Senate Democrats take early aim at gun legislation

By Alex Visser, WNPA Olympia News Bureau | Jan 10, 2018
Photo by: Nicholas Johnson Paul Kramer, the father of Will Kramer.

With a newfound majority in the Washington Senate, state Democrats have found an early target in firearms regulation as the 2018 legislative session gets set to begin.

Senate Bill 6049 would regulate the ownership and manufacturing of large capacity magazines and make them all but illegal in most cases. “Large capacity” refers to any magazine that can hold more than 10 rounds.

The bill was requested by Washington state Attorney General Bob Ferguson, who cited a motivation in mass shootings across the country.

This is including the 2016 shooting at a house party in Mukilteo in which Kamiak High grads Anna Bui, Jake Long and Jordan Ebner were shot and killed, and Will Kramer was injured.

Allen Ivanov, the shooter who was sentenced to life in prison with no possibility of parole, and also a Kamiak graduate, used an AR-15-style rifle in the 2016 shooting.

In his January 2017 sentencing, Ivanov said, “It was the ease of acquiring a gun that enabled me to act on my emotions.”

Ivanov also said he hoped for a change in gun laws so mistakes like his won’t be made by others.

“I know for a fact that even in the feverish state that I was in, I never could have done this with my hands,” Ivanov said. “I wish they never sold me a firearm, and I wish I was never legally allowed to buy one.

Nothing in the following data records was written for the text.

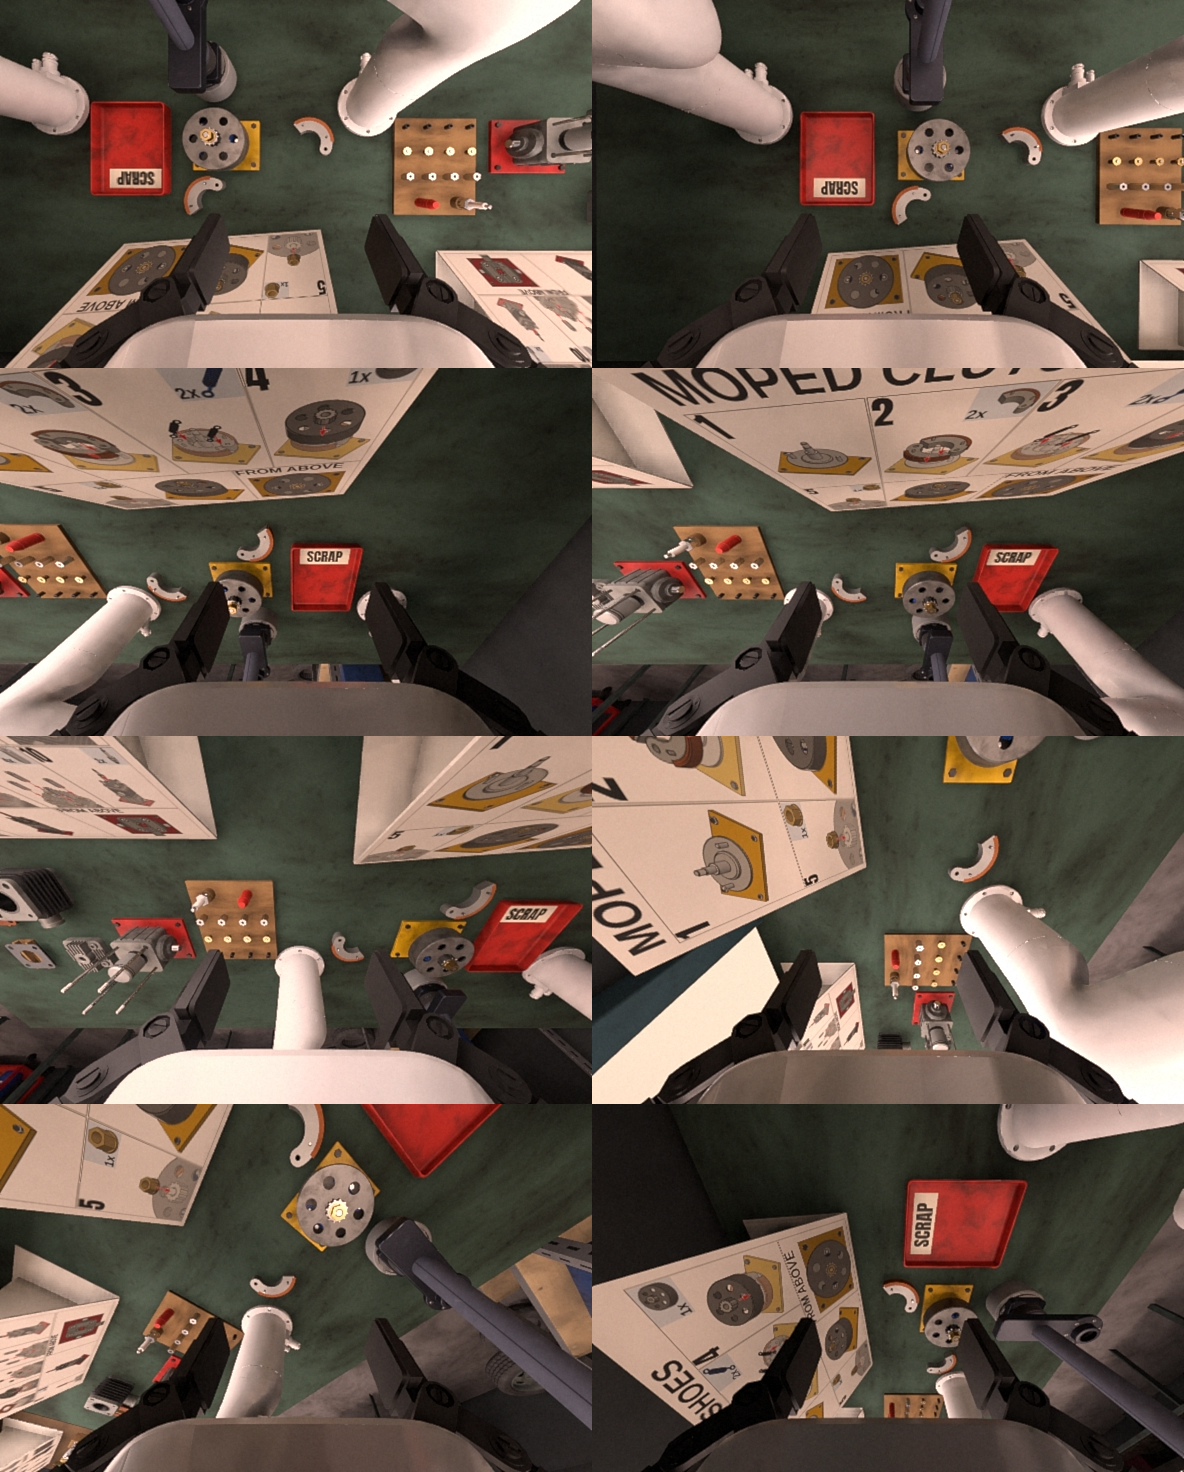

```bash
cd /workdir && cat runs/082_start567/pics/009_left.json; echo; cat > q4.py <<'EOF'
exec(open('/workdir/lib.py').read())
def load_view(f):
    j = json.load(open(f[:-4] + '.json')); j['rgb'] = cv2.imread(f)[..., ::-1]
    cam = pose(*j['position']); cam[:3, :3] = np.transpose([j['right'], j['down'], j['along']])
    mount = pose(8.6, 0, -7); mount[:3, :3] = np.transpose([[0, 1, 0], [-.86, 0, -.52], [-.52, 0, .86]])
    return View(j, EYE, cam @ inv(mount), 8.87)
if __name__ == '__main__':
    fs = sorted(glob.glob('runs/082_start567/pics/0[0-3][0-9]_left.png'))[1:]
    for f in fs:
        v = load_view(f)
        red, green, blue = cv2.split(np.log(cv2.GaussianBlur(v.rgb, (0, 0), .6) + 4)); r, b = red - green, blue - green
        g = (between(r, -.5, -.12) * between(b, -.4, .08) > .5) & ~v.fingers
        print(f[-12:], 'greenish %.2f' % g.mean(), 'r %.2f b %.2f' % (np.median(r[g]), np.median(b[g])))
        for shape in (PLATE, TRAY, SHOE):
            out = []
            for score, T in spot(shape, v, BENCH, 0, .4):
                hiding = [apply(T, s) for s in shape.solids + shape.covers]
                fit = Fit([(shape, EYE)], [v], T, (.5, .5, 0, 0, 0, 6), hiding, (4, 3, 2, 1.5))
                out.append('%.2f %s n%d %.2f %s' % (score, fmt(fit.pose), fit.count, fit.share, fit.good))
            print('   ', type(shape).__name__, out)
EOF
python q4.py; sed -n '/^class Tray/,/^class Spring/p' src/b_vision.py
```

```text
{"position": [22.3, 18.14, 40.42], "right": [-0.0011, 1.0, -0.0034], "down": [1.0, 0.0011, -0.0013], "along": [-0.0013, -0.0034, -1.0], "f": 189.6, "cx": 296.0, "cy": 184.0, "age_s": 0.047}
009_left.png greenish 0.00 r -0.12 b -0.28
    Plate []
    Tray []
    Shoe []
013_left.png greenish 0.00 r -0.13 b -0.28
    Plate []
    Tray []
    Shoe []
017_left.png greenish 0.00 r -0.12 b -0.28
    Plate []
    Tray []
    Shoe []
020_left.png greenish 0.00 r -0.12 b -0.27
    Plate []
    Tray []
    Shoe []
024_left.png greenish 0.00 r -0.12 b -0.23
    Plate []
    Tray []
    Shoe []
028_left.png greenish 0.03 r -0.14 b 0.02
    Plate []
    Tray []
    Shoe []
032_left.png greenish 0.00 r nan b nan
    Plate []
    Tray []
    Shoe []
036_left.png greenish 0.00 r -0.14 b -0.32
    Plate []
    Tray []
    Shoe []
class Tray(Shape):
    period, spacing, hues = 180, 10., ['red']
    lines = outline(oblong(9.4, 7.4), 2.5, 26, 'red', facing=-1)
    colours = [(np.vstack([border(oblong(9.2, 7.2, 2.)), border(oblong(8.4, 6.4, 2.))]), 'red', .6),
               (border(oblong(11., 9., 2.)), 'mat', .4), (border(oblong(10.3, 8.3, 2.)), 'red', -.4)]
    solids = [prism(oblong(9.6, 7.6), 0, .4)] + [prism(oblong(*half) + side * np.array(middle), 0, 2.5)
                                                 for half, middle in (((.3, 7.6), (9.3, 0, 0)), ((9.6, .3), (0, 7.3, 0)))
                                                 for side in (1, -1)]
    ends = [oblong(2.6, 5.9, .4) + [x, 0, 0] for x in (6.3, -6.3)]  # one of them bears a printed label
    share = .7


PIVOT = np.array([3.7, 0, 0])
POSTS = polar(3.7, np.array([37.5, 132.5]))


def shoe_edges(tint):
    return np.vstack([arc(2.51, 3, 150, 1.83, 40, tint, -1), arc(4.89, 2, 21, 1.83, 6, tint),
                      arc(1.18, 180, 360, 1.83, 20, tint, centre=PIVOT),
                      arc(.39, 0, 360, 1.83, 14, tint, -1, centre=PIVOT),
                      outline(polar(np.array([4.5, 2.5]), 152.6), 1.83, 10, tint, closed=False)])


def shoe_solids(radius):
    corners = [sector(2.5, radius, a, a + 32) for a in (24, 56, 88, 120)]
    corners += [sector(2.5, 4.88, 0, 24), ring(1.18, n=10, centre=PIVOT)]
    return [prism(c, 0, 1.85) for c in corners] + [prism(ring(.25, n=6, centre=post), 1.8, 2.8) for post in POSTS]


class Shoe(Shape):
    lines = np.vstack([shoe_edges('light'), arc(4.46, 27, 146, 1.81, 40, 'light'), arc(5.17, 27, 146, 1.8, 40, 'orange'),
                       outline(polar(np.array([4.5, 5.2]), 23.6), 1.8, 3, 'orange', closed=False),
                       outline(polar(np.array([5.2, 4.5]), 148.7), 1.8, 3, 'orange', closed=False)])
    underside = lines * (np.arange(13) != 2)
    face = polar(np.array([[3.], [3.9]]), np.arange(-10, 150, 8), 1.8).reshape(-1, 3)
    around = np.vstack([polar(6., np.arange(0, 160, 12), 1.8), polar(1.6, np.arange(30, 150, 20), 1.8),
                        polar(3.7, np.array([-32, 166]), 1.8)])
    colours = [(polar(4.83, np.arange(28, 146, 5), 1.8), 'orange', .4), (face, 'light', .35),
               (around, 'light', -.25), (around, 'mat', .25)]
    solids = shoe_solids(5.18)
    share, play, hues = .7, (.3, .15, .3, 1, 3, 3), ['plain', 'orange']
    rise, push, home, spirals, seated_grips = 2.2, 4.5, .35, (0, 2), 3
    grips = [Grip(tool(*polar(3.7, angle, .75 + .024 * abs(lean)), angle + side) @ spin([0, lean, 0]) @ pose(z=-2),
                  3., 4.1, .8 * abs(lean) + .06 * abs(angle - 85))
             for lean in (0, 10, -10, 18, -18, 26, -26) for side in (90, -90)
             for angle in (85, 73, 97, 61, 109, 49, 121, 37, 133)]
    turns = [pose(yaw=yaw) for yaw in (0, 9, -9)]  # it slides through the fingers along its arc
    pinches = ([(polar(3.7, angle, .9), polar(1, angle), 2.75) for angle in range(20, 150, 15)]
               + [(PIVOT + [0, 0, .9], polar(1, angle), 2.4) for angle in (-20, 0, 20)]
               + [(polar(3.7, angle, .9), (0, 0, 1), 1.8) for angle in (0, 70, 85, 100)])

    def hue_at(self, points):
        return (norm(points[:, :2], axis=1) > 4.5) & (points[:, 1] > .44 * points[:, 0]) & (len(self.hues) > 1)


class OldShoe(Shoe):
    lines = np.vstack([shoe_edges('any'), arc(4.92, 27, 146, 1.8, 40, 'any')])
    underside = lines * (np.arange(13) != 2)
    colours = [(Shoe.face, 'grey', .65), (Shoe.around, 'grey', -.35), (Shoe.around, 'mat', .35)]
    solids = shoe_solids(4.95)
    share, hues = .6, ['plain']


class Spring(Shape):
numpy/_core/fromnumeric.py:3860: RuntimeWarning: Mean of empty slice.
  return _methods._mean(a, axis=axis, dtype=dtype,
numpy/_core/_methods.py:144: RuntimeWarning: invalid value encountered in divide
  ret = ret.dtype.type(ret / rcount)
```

I hope there will be a continuous effort to change the gun laws so that others cannot make such a tragic mistake.”

Paul Kramer, Will Kramer’s father, believes Senate Bill 6049 “is a very reasonable step towards making Washington state a safer place to live.”

Kramer believes the bill is a quick and easy way to prevent gun violence in Washington, and it will save lives.

“Prohibiting the sale and ownership of large capacity magazines will save lives,” Kramer said. “Large capacity magazines make it too easy for a madman to murder mass numbers of people rapidly. While this is only one small piece of the overall changes needed to create a less violent culture here in America, it is a step in the right direction.”

The bill was introduced by Sen. David Frockt, D-Seattle, and is sponsored by three other Democratic senators: Manka Dhingra, D-Redmond; Jeannie Darneille, D-Tacoma; and Jamie Pedersen, D-Seattle.

Currently, eight states and the District of Columbia have introduced some kind of restriction on large capacity magazines. In Colorado and New Jersey, the limit is 15 rounds, and in Hawaii the ban pertains only to handguns.

Such magazines were previously banned on a federal level under the 1994 Violent Crime Control and Law Enforcement Act, which also banned semi-automatic weapons before expiring in 2004.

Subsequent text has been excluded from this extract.